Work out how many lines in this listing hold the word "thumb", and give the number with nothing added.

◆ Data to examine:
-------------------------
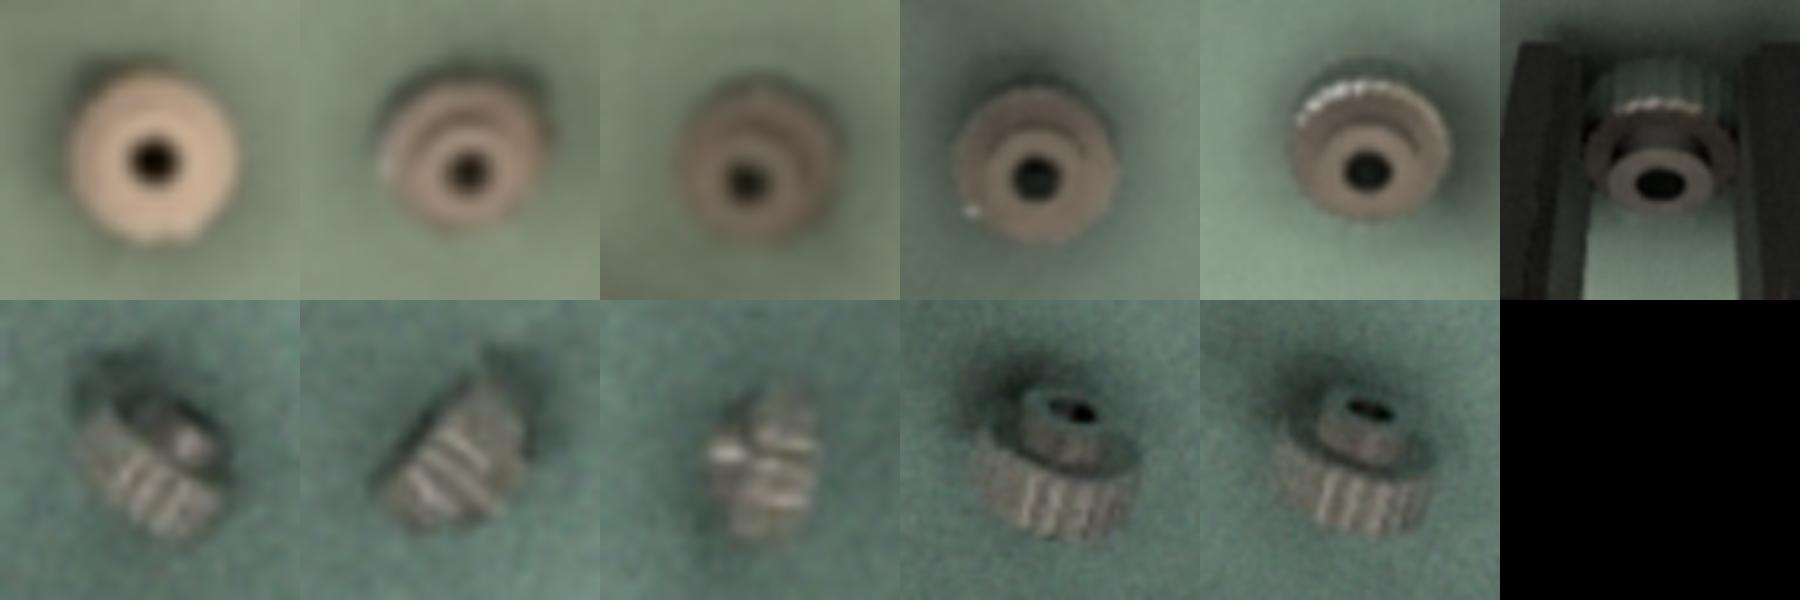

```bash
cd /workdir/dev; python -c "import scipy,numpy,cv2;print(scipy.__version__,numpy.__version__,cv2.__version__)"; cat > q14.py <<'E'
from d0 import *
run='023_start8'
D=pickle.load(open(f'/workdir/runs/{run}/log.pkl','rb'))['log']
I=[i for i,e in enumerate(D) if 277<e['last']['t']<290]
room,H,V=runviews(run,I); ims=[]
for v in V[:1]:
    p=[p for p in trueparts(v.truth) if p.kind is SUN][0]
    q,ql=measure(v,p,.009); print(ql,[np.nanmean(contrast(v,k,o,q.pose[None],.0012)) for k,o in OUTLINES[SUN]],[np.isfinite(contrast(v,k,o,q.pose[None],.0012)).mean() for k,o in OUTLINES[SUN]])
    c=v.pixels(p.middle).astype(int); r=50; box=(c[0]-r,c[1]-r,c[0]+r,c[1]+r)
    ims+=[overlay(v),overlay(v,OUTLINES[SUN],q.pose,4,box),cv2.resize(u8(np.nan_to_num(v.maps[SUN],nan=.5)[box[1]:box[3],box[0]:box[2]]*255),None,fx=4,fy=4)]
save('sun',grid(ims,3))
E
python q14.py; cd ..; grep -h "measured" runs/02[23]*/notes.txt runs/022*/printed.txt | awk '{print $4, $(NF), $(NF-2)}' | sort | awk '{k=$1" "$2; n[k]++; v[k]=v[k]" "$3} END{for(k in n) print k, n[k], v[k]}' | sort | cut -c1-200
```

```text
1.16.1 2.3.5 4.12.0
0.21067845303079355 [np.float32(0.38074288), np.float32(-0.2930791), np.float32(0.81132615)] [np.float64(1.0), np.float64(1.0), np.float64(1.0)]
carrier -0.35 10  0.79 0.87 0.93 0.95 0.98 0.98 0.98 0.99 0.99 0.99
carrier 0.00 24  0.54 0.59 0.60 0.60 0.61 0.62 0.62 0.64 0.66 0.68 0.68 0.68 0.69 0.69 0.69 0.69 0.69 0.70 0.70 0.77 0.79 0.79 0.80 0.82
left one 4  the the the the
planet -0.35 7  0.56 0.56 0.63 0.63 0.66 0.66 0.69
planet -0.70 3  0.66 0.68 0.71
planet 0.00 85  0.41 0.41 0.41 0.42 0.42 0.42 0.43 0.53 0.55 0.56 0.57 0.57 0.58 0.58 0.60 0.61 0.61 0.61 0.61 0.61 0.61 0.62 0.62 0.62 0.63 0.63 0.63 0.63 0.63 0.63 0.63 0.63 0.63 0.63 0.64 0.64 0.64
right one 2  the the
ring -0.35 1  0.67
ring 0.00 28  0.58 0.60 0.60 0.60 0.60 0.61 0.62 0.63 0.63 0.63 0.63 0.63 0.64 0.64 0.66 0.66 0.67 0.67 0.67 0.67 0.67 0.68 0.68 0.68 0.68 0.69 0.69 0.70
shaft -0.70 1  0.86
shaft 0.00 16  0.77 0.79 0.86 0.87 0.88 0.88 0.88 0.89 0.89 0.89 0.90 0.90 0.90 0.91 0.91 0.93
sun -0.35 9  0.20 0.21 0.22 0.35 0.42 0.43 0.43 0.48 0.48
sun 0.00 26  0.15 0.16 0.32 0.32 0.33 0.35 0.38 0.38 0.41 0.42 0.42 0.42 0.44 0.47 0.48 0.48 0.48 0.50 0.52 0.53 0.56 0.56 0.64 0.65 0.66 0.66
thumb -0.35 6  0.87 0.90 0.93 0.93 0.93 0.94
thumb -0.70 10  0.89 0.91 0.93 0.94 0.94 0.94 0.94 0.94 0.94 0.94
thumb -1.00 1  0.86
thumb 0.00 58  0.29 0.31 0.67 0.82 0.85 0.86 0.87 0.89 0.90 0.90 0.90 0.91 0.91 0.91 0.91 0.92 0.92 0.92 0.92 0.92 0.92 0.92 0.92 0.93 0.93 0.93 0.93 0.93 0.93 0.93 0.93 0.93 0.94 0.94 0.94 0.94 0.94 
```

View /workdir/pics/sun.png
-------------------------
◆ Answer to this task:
4